Price Information
| Cat No. | Plasmid Name | Availability | Buy one, get one free! (?) |
|---|---|---|---|
| V012715 | pLVX-shRNA2 | In stock, 1 week for quality controls |
Two tubes of lyophilized plasmid will be delivered, each tube is about 5µg.
Basic Vector Information
pLVX-shRNA2 is an HIV-1-based, lentiviral expression vector designed to express a small hairpin RNA (shRNA) for RNA interference (RNAi) studies. Expression of your shRNA is driven by the RNA Pol III-dependent, human U6 promoter (PU6), located just upstream of the MCS. pLVX-shRNA2 can be used as a plasmid expression vector and transfected into cells, or it can be packaged into viral particles and transduced into cells. Lentiviral particles derived from the vector allow the expression of shRNAs in virtually any cell type, including primary cells. In addition to expressing shRNAs, pLVX-shRNA2 also expresses the fluorescent protein ZsGreen1, a human codon-optimized variant of the reef coral Zoanthus sp. green fluorescent protein, ZsGreen (1). Expression of ZsGreen1 is driven by the constitutively active human cytomegalovirus immediate early promoter (PCMV IE), allowing it to be used as an indicator of transfection or transduction efficiency, as well as a marker for cell sorting. pLVX-shRNA2 contains all of the viral processing elements necessary for the production of replication-incompetent lentivirus, as well as elements to improve viral titer and overall vector function. The woodchuck hepatitis virus posttranscriptional regulatory element (WPRE) promotes RNA processing events and enhances nuclear export of viral RNA (2), leading to increased viral titers from packaging cells. In addition, the vector includes a Rev-response element (RRE), which further increases viral titers by enhancing the transport of unspliced viral RNA out of the nucleus (3). Finally, pLVX-shRNA2 also contains a central polypurine tract/central termination sequence element (cPPT/CTS). During target cell infection, this element creates a central DNA flap that increases nuclear import of the viral genome, resulting in improved vector integration and more efficient transduction (4). The vector also contains a pUC origin of replication and an E. coli ampicillin resistance gene (Ampr) for propagation and selection in bacteria.
- Vector Name:
- pLVX-shRNA2
- Antibiotic Resistance:
- Ampicillin
- Length:
- 7880 bp
- Type:
- Viral Expression & Packaging Vectors
- Replication origin:
- ori
- Source/Author:
- Clontech
- Selection Marker:
- ZsGreen1
- Copy Number:
- High copy number
- Promoter:
- U6
- Cloning Method:
- Enzyme Cut
pLVX-shRNA2 vector Map
Plasmid Protocol
1. Centrifuge at 5,000×g for 5 min.
2. Carefully open the tube and add 20 μl of sterile water to dissolve the DNA.
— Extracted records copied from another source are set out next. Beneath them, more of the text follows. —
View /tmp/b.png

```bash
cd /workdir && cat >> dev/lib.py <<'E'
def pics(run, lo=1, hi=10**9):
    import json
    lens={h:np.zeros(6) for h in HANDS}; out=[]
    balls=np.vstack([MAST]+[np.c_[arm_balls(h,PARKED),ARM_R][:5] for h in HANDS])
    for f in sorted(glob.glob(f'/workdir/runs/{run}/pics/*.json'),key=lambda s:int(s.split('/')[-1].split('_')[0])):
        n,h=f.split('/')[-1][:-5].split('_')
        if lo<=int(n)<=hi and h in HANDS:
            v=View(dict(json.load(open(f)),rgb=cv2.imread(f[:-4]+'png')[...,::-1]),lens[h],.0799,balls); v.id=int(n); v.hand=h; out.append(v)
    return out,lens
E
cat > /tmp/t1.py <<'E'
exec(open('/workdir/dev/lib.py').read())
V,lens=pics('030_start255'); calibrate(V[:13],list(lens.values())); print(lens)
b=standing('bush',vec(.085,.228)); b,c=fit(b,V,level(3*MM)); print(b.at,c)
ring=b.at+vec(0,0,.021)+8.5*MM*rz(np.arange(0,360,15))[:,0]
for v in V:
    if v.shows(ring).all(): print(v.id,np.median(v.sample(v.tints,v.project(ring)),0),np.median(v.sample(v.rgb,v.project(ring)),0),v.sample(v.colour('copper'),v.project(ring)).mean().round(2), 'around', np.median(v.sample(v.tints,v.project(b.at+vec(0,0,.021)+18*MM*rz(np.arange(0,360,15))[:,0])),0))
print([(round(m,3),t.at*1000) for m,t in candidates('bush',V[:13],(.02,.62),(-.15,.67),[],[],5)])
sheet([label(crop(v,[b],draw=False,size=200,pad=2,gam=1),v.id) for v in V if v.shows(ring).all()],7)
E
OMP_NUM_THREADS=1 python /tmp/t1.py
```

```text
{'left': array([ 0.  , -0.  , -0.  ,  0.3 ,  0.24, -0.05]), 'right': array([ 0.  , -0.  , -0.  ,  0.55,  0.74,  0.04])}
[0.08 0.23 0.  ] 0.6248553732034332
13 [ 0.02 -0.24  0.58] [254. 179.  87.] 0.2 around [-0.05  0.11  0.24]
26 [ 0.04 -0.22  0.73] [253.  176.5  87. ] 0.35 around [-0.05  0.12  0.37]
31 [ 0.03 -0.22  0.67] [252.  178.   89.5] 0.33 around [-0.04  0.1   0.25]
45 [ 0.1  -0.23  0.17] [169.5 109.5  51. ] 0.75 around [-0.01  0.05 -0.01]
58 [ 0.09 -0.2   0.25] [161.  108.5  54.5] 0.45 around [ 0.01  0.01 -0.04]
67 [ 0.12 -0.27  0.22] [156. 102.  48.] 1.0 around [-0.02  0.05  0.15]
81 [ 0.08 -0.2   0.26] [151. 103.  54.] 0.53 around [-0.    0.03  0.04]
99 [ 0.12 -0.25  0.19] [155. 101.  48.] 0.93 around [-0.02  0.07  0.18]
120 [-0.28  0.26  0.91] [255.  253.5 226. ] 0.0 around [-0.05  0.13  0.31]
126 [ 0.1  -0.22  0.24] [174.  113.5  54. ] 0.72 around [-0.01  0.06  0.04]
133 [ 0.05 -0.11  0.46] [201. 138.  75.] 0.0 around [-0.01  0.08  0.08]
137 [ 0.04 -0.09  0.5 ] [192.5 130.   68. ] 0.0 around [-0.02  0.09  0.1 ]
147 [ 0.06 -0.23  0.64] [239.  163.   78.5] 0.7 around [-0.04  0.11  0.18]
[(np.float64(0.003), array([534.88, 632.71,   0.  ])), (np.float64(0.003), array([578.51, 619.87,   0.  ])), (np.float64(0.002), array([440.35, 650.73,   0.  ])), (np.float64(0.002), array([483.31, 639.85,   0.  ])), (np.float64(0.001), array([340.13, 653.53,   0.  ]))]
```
3. Close the tube and incubate for 10 minutes at room temperature.
4. Briefly vortex the tube and then do a quick spin to concentrate the liquid at the bottom. Speed is less than 5000×g.
5. Store the plasmid at -20 ℃.
6. The concentration of plasmid re-measurement sometimes differs from the nominal value, which may be due to the position of the lyophilized plasmid in the tube, the efficiency of the re-dissolution, the measurement bias, and adsorption on the wall of the tube, therefore, it is recommended to transform and extract the plasmid before using it
General Plasmid Transform Protocol
1. Take one 100μl of the competent cells and thaw it on ice for 10min, add 2μl of plasmid, then ice bath for 30min, then heat-shock it at 42℃ for 60s, do not stir, and then ice bath for 2min.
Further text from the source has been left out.